FILED: September 15, 1999
STATE OF OREGON,
ROGER JAMES KIRSCH,
Appeal from Circuit Court, Multnomah County.
Michael H. Marcus, Judge.
Argued and submitted August 5, 1998.
Robin A. Jones, Deputy Public Defender, argued the cause for appellant. With her on the brief was Sally L. Avera, Public Defender.
Rolf C. Moan, Assistant Attorney General, argued the cause for respondent. With him on the brief were Hardy Myers, Attorney General, and Michael D. Reynolds, Solicitor General.
Before Landau, Presiding Judge, and Deits, Chief Judge,* and Wollheim, Judge.
DEITS, C. J.
*Deits, C. J., vice Riggs, P. J., resigned.
DEITS, C. J.
Defendant appeals his conviction for driving under the influence of intoxicants (DUII). ORS 813.010. At trial, defendant filed a motion to dismiss on speedy trial grounds. Defendant assigns error to the trial court's denial of that motion. We review for errors of law, State v. Garcia-Plascencia, 148 Or App 318, 321, 939 P2d 641, rev den 326 Or 58 (1997), and affirm.
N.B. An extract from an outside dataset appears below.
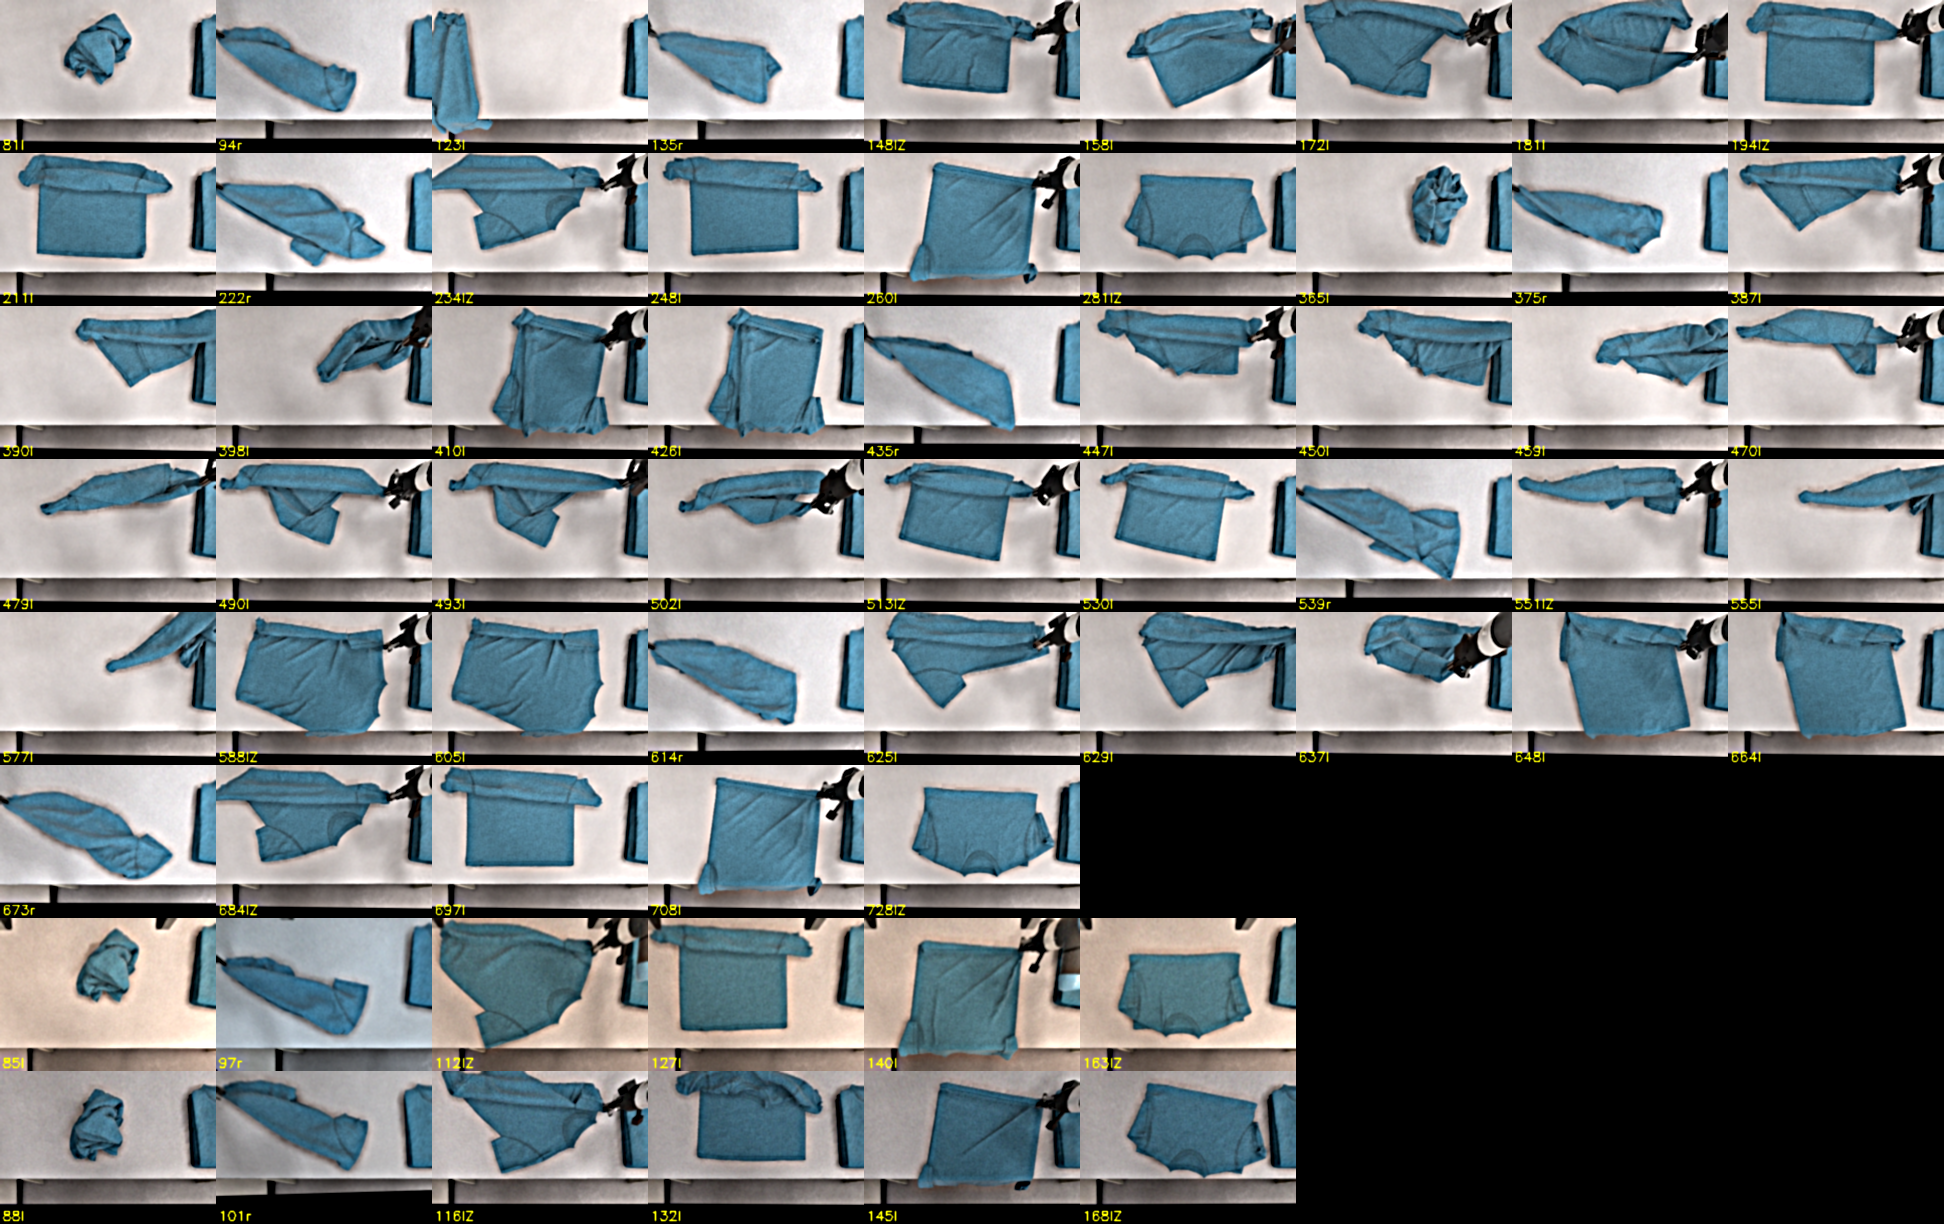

On July 17, 1987, defendant was cited for DUII. A trial was set for April 12, 1988. Defendant failed to appear, and a bench warrant was issued for his arrest. Defendant's case was removed from inactive status in September 1996, following a traffic stop earlier that year. The delay between the date of citation in 1987 and defendant's arraignment on September 17, 1996, is the time period challenged by defendant as violating his statutory and constitutional right to a speedy trial.
As noted above, defendant did not appear for trial in 1988. After his failure to appear, he also failed to turn himself in on the bench warrant, to contact the court about the case, or to let the court know where he was. There is no evidence in the record that the state attempted to serve the bench warrant on defendant or to notify him of the existence of that warrant. During the time period from November 1993, until the case was reactivated in September 1996, defendant was stopped by the police eight times regarding seven different traffic infractions and one misdemeanor. However, none of those incidents resulted in defendant's arrest on the warrant in this case. At trial, the prosecutor could provide no explanation for why defendant had "slipped through the cracks" and avoided prosecution during those three years. Defendant offered no evidence regarding his whereabouts during the five years between issuance of the bench warrant in April 1988 and his contact with police in November 1993.
Before trial, defendant moved to dismiss the indictment, asserting a violation of his right to a speedy trial under ORS 135.747, Article I, section 10, of the Oregon Constitution, and the Sixth Amendment to the United States Constitution. The trial court denied defendant's motion, explaining:
"He offers no argument that the failure to appear was due to some good cause, and I must conclude that his failure to appear was wilful initially, and that it remained wilful to the extent that the defendant was even aware that this case was pending in the interim."
Defendant then agreed to a stipulated facts trial, and the trial court found defendant guilty of DUII.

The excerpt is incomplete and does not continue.